Por ejemplo: el tipo de cambio nos importa. Si el peso pierde valor frente al dólar nos sentimos vejados, dolidos en nuestro orgullo nacional. Aunque no necesitemos comprar el billete verde, aunque el impacto inflacionario sea todavía contenido, sentimos que nos pegan donde más nos duele.

 

Con el Índice de Precios y Cotizaciones (IPC) de la Bolsa Mexicana de Valores nos pasa lo mismo. Hemos confiado en esta muestra del mercado bursátil la suerte del pronóstico de nuestra economía. Creemos que si sube la bolsa, todos ganamos. Pero si pierde, hay que prepararnos para la crisis.

 

Hay cierta historia en esos sentimientos de simbiosis con esos indicadores.

 

En algún momento en este país se defendía una paridad como parte del escudo nacional, tanto que cuando el peso se devaluaba, en la máxima tribuna del país podíamos ver a un Presidente llorar por no haber podido defender al peso como perro.

 

El crack bursátil de 1987 se llevó entre las patas a muchos villamelones que desde su clase media habían arriesgado, literalmente, todo en el juego de las acciones y lo perdieron.

 

Es verdad que por mucho tiempo el principal indicador bursátil mexicano servía como una especie de termómetro de la economía mexicana. Siempre ligado a la suerte de Estados Unidos permitía tomar el pulso a lo que vendría por delante.

 

Así, cuando la bolsa bajaba, aun en tiempos de aparente bonanza económica, era la señal de que el mercado estaba leyendo señales de baja. Regularmente ocurría así.

 

Lo mismo en sentido contrario.
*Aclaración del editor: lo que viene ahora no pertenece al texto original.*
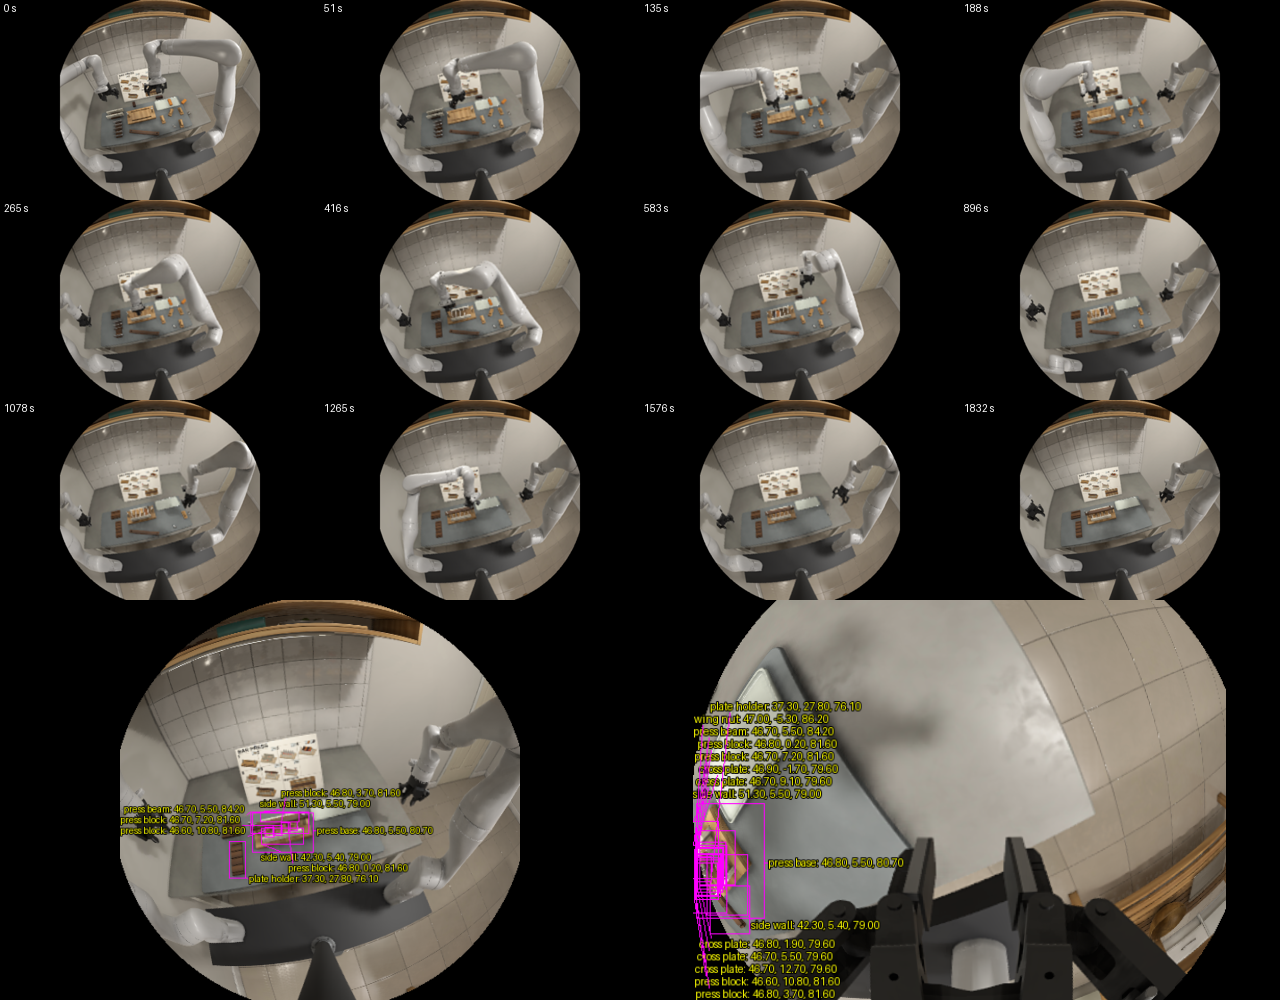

La bolsa, por ejemplo, despegó primero desde los mínimos de 2009 y anticipó la recuperación que llegó para el resto de la economía en los trimestres posteriores.

 

Pero ese papel de anticipación del mercado bursátil se le terminó al IPC cuando a la bolsa mexicana, y a los mercados de todo el mundo, la invadió la excesiva liquidez que usó Estados Unidos para salir de su recesión.

 

Desde entonces y hasta la fecha lo que realmente indican las bolsas del mundo es dónde están los escurridizos capitales.

 

Las bolsas de valores son como el Pokémon GO. La hiperliquidez es como la realidad aumentada de ver pokemones donde realmente no los hay y hacer lo que sea necesario, aunque sea irracional, con tal de capturar esos rendimientos.

 

Los máximos históricos que hemos visto durante estos días recientes en los mercados bursátiles de México y Estados Unidos no son un anticipo de mejores tiempos económicos, aunque, claro está, cuenta la estabilidad de algunos indicadores.

 

Más bien tiene que ver con el tiempo adicional que ganaron los capitales en el regreso a la neutralidad de la política monetaria de Estados Unidos y a las políticas de laxitud de los bancos centrales de Europa y Japón.

 

Capitales mal pagados en los mercados de dinero obvian los riesgos que antes tomaban tanto en cuenta y regresan a las bolsas y a los mercados emergentes. Nada más.